Institute of Applied Health Sciences, Epidemiology group, School of Medicine, Medical Science and Nutrition, University of Aberdeen, Department of Anaesthesia, NHS Grampian, Aberdeen, United Kingdom.
The Anticancer Fund, Brussels, Belgium.
PLoS One. 2019 Dec 4;14(12):e0225748. doi: 10.1371/journal.pone.0225748. eCollection 2019.
Ketorolac has been associated with a lower risk of recurrence in retrospective studies, especially in patients with positive inflammatory markers. It is still unknown whether a single dose of pre-incisional ketorolac can prolong recurrence-free survival.
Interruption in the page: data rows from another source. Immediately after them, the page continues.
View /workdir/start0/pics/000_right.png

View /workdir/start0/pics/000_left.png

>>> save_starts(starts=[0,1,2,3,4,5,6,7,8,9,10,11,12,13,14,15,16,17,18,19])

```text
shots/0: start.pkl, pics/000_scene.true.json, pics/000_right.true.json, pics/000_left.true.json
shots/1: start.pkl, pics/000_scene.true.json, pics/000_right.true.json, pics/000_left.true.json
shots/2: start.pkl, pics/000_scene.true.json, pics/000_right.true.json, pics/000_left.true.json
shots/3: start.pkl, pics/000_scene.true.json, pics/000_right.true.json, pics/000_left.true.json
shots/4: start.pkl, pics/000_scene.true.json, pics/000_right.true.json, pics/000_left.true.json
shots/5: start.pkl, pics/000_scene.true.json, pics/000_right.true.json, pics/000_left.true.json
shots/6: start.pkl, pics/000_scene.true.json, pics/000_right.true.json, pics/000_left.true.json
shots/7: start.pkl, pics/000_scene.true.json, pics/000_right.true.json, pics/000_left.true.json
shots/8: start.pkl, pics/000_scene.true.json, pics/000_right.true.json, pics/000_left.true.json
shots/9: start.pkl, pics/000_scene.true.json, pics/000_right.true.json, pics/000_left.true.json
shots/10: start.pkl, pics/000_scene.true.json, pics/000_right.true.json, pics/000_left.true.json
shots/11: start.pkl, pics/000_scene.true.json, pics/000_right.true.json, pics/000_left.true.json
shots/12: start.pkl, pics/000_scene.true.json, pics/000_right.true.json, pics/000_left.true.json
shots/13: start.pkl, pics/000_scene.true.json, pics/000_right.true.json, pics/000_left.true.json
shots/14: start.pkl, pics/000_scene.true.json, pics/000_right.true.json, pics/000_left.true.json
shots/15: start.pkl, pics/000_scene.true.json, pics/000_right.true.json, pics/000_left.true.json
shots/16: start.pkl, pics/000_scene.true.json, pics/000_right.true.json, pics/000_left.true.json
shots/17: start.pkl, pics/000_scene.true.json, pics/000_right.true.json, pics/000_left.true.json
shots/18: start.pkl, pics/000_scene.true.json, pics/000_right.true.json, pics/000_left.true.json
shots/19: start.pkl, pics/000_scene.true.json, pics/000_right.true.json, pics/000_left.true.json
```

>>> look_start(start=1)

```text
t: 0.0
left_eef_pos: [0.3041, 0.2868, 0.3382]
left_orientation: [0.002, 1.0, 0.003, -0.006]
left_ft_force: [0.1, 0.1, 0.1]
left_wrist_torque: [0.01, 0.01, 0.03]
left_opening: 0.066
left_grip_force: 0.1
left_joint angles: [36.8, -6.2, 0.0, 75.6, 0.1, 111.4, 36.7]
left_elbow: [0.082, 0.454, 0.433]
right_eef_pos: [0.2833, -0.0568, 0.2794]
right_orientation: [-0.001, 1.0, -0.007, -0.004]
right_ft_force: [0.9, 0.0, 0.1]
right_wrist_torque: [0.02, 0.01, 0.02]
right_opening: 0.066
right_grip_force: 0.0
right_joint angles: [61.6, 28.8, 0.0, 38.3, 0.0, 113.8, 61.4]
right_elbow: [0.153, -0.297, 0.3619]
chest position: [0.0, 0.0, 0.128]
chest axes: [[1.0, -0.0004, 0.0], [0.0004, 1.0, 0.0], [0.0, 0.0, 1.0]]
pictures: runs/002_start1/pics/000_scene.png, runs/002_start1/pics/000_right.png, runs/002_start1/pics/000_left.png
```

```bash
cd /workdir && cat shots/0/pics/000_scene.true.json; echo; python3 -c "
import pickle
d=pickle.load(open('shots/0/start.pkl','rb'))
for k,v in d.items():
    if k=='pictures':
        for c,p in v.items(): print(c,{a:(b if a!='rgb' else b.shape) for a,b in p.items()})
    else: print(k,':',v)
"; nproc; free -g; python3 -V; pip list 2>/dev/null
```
The KBC trial is a multicenter, placebo-controlled, randomized phase III trial in high-risk breast cancer patients powered for 33% reduction in recurrence rate (from 60 to 40%). Patients received one dose of ketorolac tromethamine or a placebo before surgery. Eligible patients were breast cancer patients, planned for curative surgery, and with a Neutrophil-to-Lymphocyte Ratio≥4, node-positive disease or a triple-negative phenotype. The primary endpoint was Disease-Free Survival (DFS) at two years. Secondary endpoints included safety, pain assessment and overall survival.
Between February 2013 and July 2015, 203 patients were assigned to ketorolac (n = 96) or placebo (n = 107). Baseline characteristics were similar between arms. Patients had a mean age of 55.7 (SD14) years. At two years, 83.1% of the patients were alive and disease free in the ketorolac vs. 89.7% in the placebo arm (HR: 1.23; 95%CI: 0.65-2.31) and, respectively, 96.8% vs. 98.1% were alive (HR: 1.09; 95%CI: 0.34-3.51).
A single administration of 30 mg of ketorolac tromethamine before surgery does not increase disease-free survival in high risk breast cancer patients. Overall survival difference between ketorolac tromethamine group and placebo group was not statistically significant. The study was however underpowered because of lower recurrence rates than initially anticipated. No safety concerns were observed.
ClinicalTrials.gov NCT01806259.
在回顾性研究中,酮咯酸与较低的复发风险相关,尤其是在炎症标志物阳性的患者中。目前尚不清楚单次术前使用酮咯酸能否延长无复发生存期。
KBC 试验是一项多中心、安慰剂对照、随机 III 期临床试验,旨在高危乳腺癌患者中降低 33%的复发率(从 60%降至 40%)。患者在手术前接受一次酮咯酸托品或安慰剂治疗。符合条件的患者为计划行根治性手术的乳腺癌患者,中性粒细胞与淋巴细胞比值≥4、淋巴结阳性疾病或三阴性表型。主要终点为两年时的无病生存(DFS)。次要终点包括安全性、疼痛评估和总生存。
2013 年 2 月至 2015 年 7 月,203 例患者被分配至酮咯酸组(n=96)或安慰剂组(n=107)。两组患者的基线特征相似。患者的平均年龄为 55.7(SD14)岁。两年时,酮咯酸组 83.1%的患者存活且无疾病,安慰剂组为 89.7%(HR:1.23;95%CI:0.65-2.31),相应地,96.8%的患者存活,安慰剂组为 98.1%(HR:1.09;95%CI:0.34-3.51)。
手术前单次给予 30mg 酮咯酸托品不能增加高危乳腺癌患者的无病生存率。酮咯酸托品组与安慰剂组的总生存差异无统计学意义。然而,由于复发率低于预期,该研究的效力不足。未观察到安全性问题。
ClinicalTrials.gov NCT01806259。